Famed artist/architect/designer Maya Lin says she's "in love with showing you different ways to see the environment."
Lin makes hills out of two-by-fours (see photo), rivers out of pins, seas out of plywood, and lakes out of pine particle board in "Maya Lin: Systematic Landscapes" exhibition that opened March 14 and runs through July 12, 2009 at Washington, DC's Corcoran Gallery of Art.
"Systematic Landscapes" is the first time Lin has translated the immense scale of her outdoor installations into a museum's interior space.
[The Corcoran is within walking distance from her most famous work, the Vietnam Veterans Memorial, but more about that later.]
At the top of the Corcoran's grand staircase is "Pin River -- Potomac" a linear map of the river that runs through the Washington, DC metro region. The "flow of silver", formed by tens of thousands of straight pins pushed into the wall, charts the river's actual course.
Lin's "2 x 4 Landscape", composed of 55,000 short two-by-four wood blocks, form a ten-foot-high hill or ocean swell. It covers about 2,400 feet and fills almost the entire room.
In stark contrast to the Corcoran's ornate floral grills on the ceiling, Lin's "Plaster Relief Landscapes" use only a few lines of molded plaster to evoke ice floes, waves, and river systems.

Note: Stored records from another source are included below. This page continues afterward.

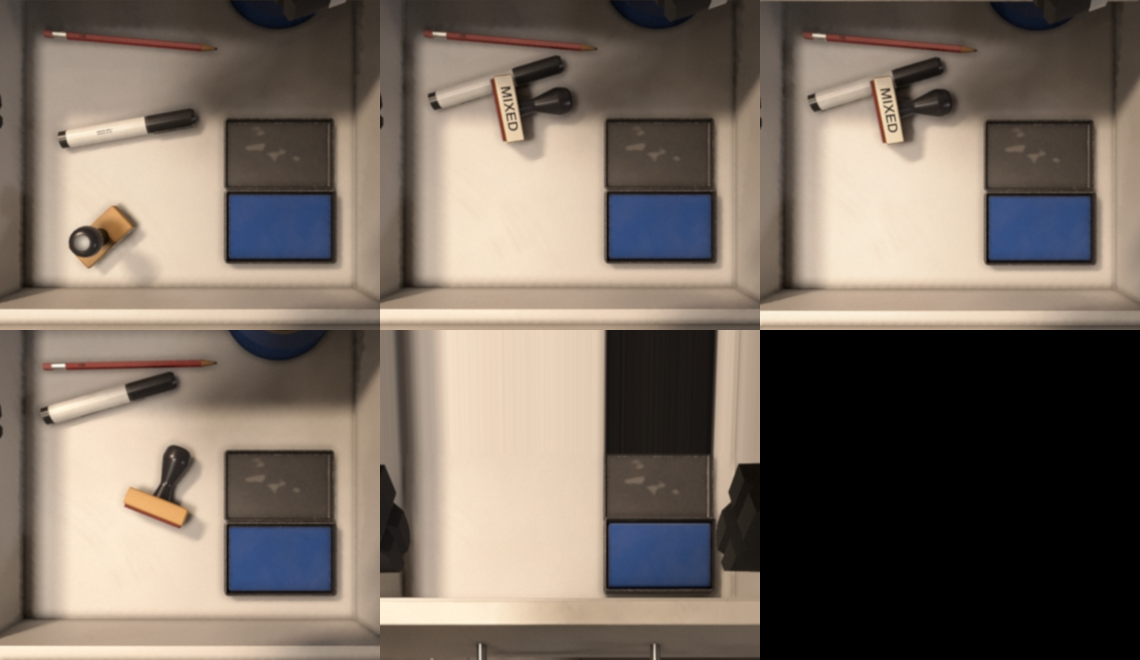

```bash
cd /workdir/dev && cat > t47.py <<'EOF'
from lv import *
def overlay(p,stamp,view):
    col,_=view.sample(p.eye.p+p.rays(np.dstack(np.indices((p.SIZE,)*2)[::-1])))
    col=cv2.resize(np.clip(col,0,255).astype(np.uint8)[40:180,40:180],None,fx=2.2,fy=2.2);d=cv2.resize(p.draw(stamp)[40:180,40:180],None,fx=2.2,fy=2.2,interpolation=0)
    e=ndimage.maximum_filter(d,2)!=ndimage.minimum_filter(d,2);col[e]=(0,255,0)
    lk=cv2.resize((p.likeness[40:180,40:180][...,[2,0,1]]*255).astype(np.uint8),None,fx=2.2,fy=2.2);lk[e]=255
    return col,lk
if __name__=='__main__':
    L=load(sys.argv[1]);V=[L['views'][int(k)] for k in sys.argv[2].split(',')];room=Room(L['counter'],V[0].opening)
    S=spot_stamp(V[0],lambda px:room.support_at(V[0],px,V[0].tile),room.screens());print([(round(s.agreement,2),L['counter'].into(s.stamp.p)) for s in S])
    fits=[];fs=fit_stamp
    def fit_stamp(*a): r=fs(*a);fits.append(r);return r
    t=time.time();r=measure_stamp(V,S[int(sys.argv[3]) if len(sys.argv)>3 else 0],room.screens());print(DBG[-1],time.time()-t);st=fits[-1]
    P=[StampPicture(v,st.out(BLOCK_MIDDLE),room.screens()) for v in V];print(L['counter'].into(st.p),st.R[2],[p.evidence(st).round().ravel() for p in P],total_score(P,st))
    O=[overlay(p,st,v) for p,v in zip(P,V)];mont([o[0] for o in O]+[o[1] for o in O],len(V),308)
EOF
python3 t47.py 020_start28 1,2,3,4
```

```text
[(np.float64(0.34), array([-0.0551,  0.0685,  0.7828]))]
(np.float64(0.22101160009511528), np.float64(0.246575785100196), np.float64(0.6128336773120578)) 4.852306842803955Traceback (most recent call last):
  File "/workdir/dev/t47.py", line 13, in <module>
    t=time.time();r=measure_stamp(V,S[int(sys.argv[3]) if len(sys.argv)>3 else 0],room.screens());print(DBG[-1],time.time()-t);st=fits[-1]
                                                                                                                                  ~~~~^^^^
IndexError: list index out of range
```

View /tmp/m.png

"Bodies of Water" series are Baltic birch plywood portraits of the three most endangered seas, the Caspain, Red, and Dead Seas. All her materials are reclaimed, whether formaldehyde-free plywood, silver, and aluminum tubing.
The exhibition inspires and even startles viewers to contemplate how they perceive and experience landscapes, especially in this time of environmental awareness -- she's a purist -- and technological impact.
"I'm a very dedicated environmentalist, but I don't want to be didactic or preach. But I do want you to pay close attention to the environment," the artist told a preview audience at the Corcoran.
And speaking of technology, her cell phone rang a moment into her talk. She pulled it out of her jeans, checked caller ID, and turned it off. "Where was I?"
In fact, she'd been talking about memory -- her five "memory" works -- the Vietnam memorial was her first, as we know.
"I've oddly chosen to work in three different fields, architecture, memorials, and art. I love them for their differences...but I wasn't sure whether working in three lines would be schizophrenic."
Lin is all about lines, and about schisms.
"I feel I exist on the boundaries. Somewhere between science and art, art and architecture, public and private, east and west. I am always trying to find a balance between these opposing forces, finding the place where opposites meet." Her quote is emblazoned on a wall at the exhibition's entrance. She entitled her book "Boundaries" (Simon & Schuster).
Years ago, "Newsweek" summed up the artist vs. architect debate like this: "Given her ability to maintain her esthetic integrity in a string of projects that have won over both critics and the public, magician is more like it."
Lin elaborated on the three-decade deliberation as she walked through the exhibition. "I see myself as an artist...It's hard to do art and architecture and keep them separate. Architecture is a functional art, and art is something you do. It's everything you've ever known and done, percolating up...I won't give up any of them, or memorials either."
She added, "The Vietnam memorial is also a landscape, with text and history." Cut into the earth, the black marble's polished, mirrored surface combines art, architecture, and design.
She created the proposal while a 20-year-old Yale architecture student -- and earned only a B, according to the book "Women of Our Time: 75 Portraits of Remarkable Women" (Merrell and National Portrait Gallery). But Lin submitted her proposal and won the design competition in May 1981, with judges terming it "a memorial of our own times".
However, she and her design were met by scorn, like this from the "Washington Post" -- "An Asian Memorial for An Asian War" to be designed by "...a woman who was 4 years old when the first bodies came home ..."
Today, the Vietnam Veterans Memorial has transformed American monument design, and has become one of the world's most visited monuments. And Maya Lin is one of the world's most respected and renowned artists and architects.
Be sure to experience this "magician's" works at the Corcoran as well as on The Mall.